36. I am accordingly satisfied that the objectives of this Court’s supervisory powers over the conduct of advocates will have been achieved by the suspension of the respondent from practise rather than the imposition of the most severe sanction of striking her off the roll. Mr Hunt initially contended that if we were to impose a suspension from practise, such suspension should itself be conditional. I do not agree. To do so would be to minimise the seriousness of the respondent’s misconduct. Counsel wisely withdrew this contention. I however accept the submission of the respondent’s counsel that if she were to be suspended, she should be allowed a period of time to wind up her affairs. Mr Hunt informed the Court that the respondent had three part-heard matters in which she was involved. In order to avoid any prejudice to the respondent’s clients, I considered that any suspension imposed should take effect from 1 July 2016, thereby allowing sufficient time for these matters to be completed. This is not a situation where a strike off is ordered, in which event the order cannot be deferred.
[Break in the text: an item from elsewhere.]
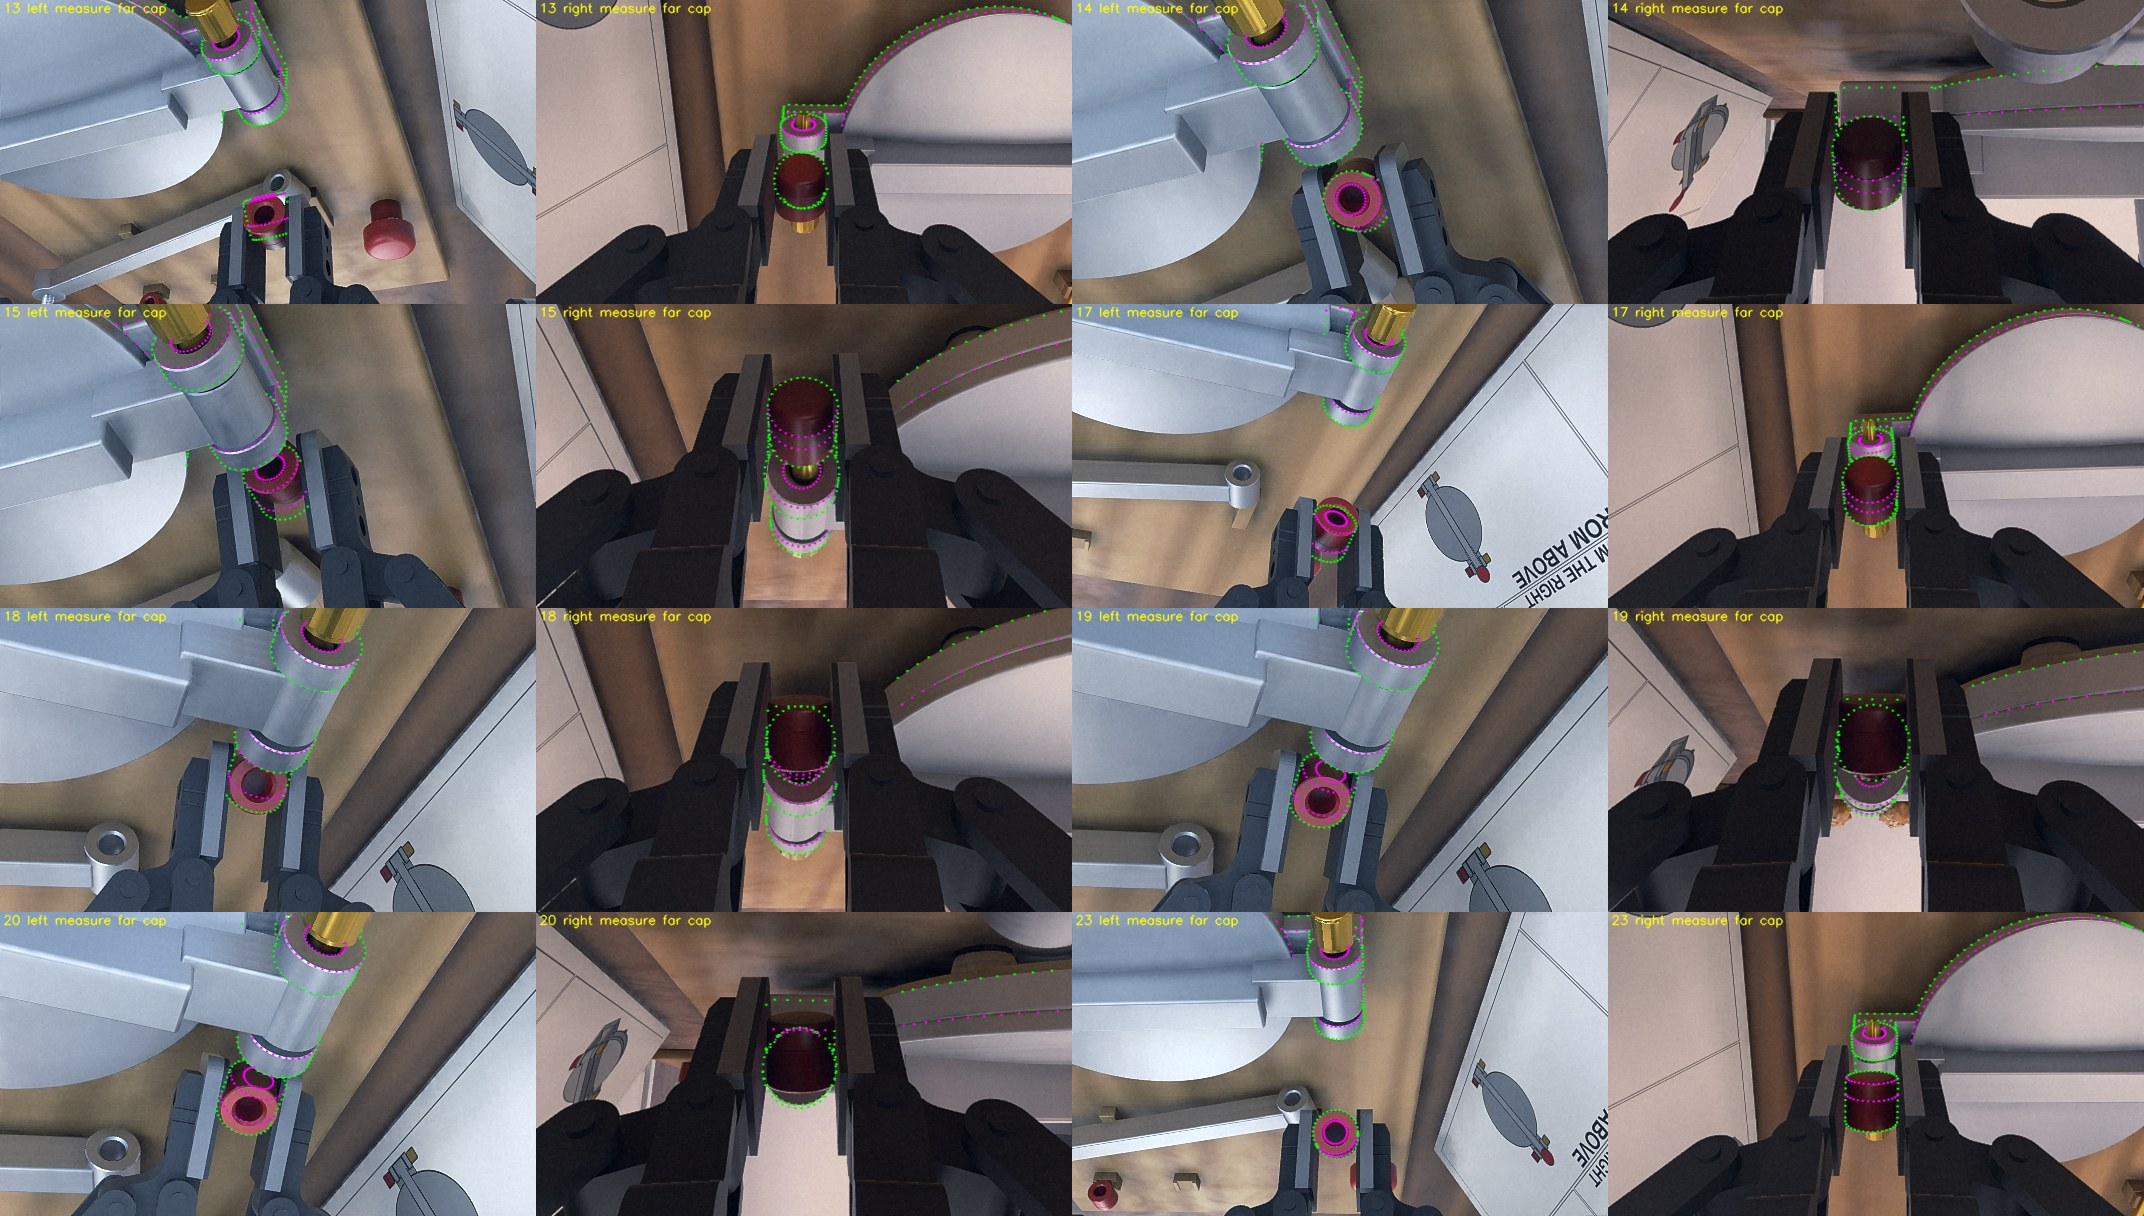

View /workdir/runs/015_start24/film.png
37. For these reasons, the Order in paragraph [1] of this judgment was made.
__________
CHETTY J
I agree
__________
BALTON J
APPEARANCES
For the Applicant : Adv V Voormolen SC & S Mahabeer
Instructed by J Leslie Ndlovu Street, Pietermaritzburg
For the Respondent: Adv C P Hunt SC
Instructed by Janice Sellick
c/o Messrs Venns Attorneys, Pietermaritzburg
Date of hearing: 22 April 2016
Date of judgment: 15 August 2016
[1] This judgment was delivered after the hearing and order was made in the present matter.